RESULTS AND DISCUSSION

The reaction of [(PPh3)Pd(AuPPh3)6 ](NO3)2(1) with excess of NH4PF6 gave the cluster compound [(PPh3)Pd(AuPPh3)6 ](PF6)2 in 40% yield. The compound has been characterized by NMR, IR, microanalysis, and X-Ray crystal and molecular structure12.

The molecular composition of PF6- derivative was also confirmed by FABMS. These results turned possible the determination of the cluster ion formula despite not related in that publication (previously not available). Positive-ion FABMS analysis (m-nitrobenzyl alcohol matrix) of this cluster gave a spectrum with well-resolved peaks. An analysis of the isotopic distribution pattern for the most abundant mass ion in 3006.4 corresponded to the ion {[Pd(AuPPh3)6](PF6 )}+. Other results showed fragmentation at: m/z 3413.8 (fragment [M + 2X]+, where M = [Pd(AuPPh3)6(PPh3)] and X = PF6); 3269.0 (fragment [M + X]+); 2861.5 (fragment [M – PPh3]+); 2664.7 (fragment [M – (AuPPh3)]+); 2547.3 (fragment [M –AuPPh3 – PPh3 + X]+).

Although the FABMS of these mixed metal-gold clusters gave accurate information on the molecular formula, it is also very important to analyze other spectroscopic and analytical data. NMR gives information on the relative number of non-equivalent phosphine ligands. IR assignment confirms the presence of PF6- as counterion. A complete analysis of the fragmentation pattern suggested that the neutral compound was [(PPh3)Pd(AuPPh3)6 ](PF6)2 (Figure 1). These data can be compared with the analogous cluster with NO3- as counterion11, and these results shows, once more, the reliability of this technique.
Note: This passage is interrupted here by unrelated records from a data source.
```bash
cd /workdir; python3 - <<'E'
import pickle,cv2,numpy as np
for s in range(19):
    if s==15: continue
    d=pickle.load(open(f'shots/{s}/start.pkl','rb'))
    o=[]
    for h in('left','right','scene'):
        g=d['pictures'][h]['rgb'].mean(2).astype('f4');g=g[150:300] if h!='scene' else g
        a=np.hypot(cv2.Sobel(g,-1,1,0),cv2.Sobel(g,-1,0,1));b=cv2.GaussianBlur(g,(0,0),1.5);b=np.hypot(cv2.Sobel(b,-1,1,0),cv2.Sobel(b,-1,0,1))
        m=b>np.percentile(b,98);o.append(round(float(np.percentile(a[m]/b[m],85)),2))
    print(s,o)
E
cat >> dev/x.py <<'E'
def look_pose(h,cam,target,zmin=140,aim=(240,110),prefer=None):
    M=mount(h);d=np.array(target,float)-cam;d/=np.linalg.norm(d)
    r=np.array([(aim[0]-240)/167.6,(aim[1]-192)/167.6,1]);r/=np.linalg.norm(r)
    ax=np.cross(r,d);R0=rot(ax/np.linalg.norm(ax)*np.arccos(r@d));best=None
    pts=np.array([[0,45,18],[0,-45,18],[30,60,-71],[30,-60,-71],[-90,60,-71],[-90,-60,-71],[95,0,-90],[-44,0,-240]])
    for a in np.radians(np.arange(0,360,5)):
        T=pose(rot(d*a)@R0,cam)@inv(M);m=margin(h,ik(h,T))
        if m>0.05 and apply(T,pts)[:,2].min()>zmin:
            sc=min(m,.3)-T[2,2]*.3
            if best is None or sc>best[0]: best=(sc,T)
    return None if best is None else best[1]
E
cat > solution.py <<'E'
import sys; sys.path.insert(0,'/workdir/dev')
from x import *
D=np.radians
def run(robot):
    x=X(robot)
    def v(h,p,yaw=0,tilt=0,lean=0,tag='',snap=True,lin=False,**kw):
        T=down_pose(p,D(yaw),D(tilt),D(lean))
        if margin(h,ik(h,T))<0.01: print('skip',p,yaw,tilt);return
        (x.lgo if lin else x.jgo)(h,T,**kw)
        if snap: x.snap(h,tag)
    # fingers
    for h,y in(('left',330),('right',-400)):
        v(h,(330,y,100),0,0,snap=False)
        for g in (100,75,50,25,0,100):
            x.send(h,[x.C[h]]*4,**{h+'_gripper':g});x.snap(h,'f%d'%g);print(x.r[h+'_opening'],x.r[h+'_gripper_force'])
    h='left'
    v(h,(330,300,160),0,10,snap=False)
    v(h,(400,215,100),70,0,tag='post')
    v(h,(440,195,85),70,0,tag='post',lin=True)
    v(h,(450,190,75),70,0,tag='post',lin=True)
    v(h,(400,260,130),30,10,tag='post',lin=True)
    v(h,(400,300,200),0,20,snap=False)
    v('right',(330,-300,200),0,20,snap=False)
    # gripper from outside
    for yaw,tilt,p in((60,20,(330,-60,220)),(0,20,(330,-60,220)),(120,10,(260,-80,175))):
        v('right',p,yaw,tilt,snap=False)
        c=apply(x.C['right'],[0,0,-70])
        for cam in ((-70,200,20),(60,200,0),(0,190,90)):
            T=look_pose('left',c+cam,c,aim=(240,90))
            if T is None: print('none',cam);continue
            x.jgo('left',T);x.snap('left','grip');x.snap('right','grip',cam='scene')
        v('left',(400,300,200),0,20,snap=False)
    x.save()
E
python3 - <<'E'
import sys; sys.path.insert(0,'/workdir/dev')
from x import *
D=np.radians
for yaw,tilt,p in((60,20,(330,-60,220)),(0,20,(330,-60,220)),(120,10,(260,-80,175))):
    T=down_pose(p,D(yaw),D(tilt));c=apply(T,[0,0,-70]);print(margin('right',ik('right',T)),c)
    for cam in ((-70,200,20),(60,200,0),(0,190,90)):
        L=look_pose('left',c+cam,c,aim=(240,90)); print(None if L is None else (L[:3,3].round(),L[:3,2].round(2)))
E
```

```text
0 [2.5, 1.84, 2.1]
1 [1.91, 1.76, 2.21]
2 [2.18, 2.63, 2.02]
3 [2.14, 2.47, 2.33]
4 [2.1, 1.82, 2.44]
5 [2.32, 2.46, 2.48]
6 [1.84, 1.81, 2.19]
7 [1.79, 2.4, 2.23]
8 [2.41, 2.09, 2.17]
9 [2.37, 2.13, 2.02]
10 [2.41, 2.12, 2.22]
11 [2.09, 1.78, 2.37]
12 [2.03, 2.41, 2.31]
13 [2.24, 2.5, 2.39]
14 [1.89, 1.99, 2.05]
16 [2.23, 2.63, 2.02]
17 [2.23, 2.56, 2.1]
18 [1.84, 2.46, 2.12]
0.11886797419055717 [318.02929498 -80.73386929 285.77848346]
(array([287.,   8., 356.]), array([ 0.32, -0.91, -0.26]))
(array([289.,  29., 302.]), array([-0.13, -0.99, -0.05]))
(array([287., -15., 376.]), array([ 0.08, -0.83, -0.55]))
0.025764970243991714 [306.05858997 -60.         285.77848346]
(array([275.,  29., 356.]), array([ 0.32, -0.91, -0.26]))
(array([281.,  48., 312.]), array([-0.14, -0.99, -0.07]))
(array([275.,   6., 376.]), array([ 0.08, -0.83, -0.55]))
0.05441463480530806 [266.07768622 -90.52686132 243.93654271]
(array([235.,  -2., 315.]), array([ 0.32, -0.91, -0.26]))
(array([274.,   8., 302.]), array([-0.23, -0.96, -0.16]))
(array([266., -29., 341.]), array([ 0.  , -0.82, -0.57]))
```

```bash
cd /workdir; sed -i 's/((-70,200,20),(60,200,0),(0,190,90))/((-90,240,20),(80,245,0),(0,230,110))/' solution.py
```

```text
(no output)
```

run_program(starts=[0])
The FABMS analysis of the cluster [(dmpi)2Pd(AuPPh3)6 ](NO3)2 gave direct evidence for the new cluster composition. The spectrum presented well-resolved peaks. The (M + NO3) ion pair was the highest mass peak and the loss of dmpi and PPh3 was noted. The results of FABMS (m-nitrobenzyl alcohol matrix) where assigned as follow: m/z 3185.3 (fragment [M + NO3]+, where M = [Pd(AuPPh3)6(dmpi)2 ]); 3056.2 (fragment [M + NO3 - dmpi]+); 2992.9 (fragment [M - dmpi]+); 2924.6 (fragment [M + NO3 – 2 dmpi]+); 2924.6 (fragment [M + NO3 – PPh3]+); 2861.5 (fragment [M – 2 dmpi]+); 2861.5 (fragment [M - PPh3]+); 2793.3 (fragment [M + NO3 – dmpi – PPh3]+); 2599.9 (fragment [M – 2 dmpi – PPh3]+); 2599.9 (fragment [M – 2 PPh3]+). Just every expected peak was present and they were all major peaks. The proposed molecular formula for this cluster was confirmed later by single crystal X-ray structure14.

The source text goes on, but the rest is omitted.